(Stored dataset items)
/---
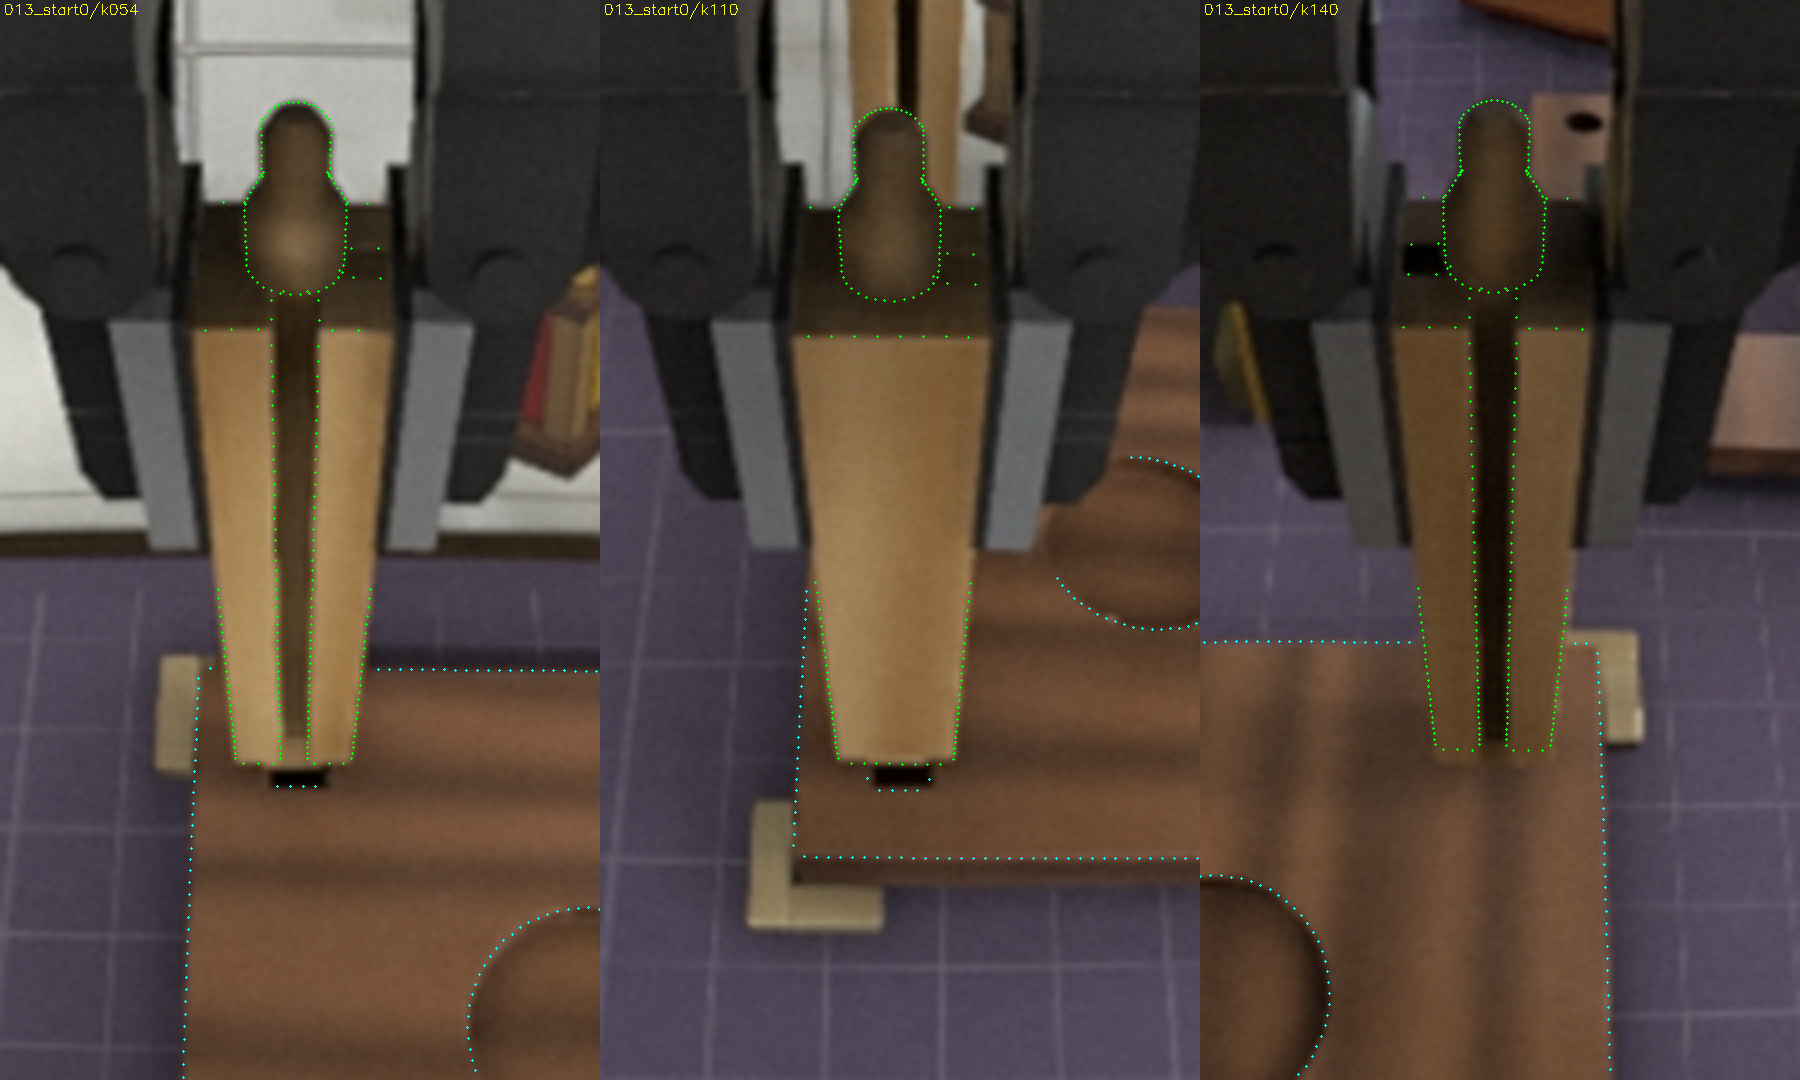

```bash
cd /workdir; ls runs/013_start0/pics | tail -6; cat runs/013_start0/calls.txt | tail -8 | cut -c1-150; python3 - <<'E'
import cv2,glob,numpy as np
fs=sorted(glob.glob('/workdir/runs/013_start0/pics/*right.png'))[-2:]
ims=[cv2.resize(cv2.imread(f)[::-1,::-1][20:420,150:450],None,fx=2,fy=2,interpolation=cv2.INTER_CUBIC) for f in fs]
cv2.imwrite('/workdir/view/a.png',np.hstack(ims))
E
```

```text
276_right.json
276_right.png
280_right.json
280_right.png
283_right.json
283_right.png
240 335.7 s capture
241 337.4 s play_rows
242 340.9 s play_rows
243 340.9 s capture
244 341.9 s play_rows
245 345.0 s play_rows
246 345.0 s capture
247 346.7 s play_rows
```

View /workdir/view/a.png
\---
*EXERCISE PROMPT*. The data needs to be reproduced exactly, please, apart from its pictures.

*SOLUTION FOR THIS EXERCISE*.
```bash
cd /workdir; ls runs/013_start0/pics | tail -6; cat runs/013_start0/calls.txt | tail -8 | cut -c1-150; python3 - <<'E'
import cv2,glob,numpy as np
fs=sorted(glob.glob('/workdir/runs/013_start0/pics/*right.png'))[-2:]
ims=[cv2.resize(cv2.imread(f)[::-1,::-1][20:420,150:450],None,fx=2,fy=2,interpolation=cv2.INTER_CUBIC) for f in fs]
cv2.imwrite('/workdir/view/a.png',np.hstack(ims))
E
```

```text
276_right.json
276_right.png
280_right.json
280_right.png
283_right.json
283_right.png
240 335.7 s capture
241 337.4 s play_rows
242 340.9 s play_rows
243 340.9 s capture
244 341.9 s play_rows
245 345.0 s play_rows
246 345.0 s capture
247 346.7 s play_rows
```

View /workdir/view/a.png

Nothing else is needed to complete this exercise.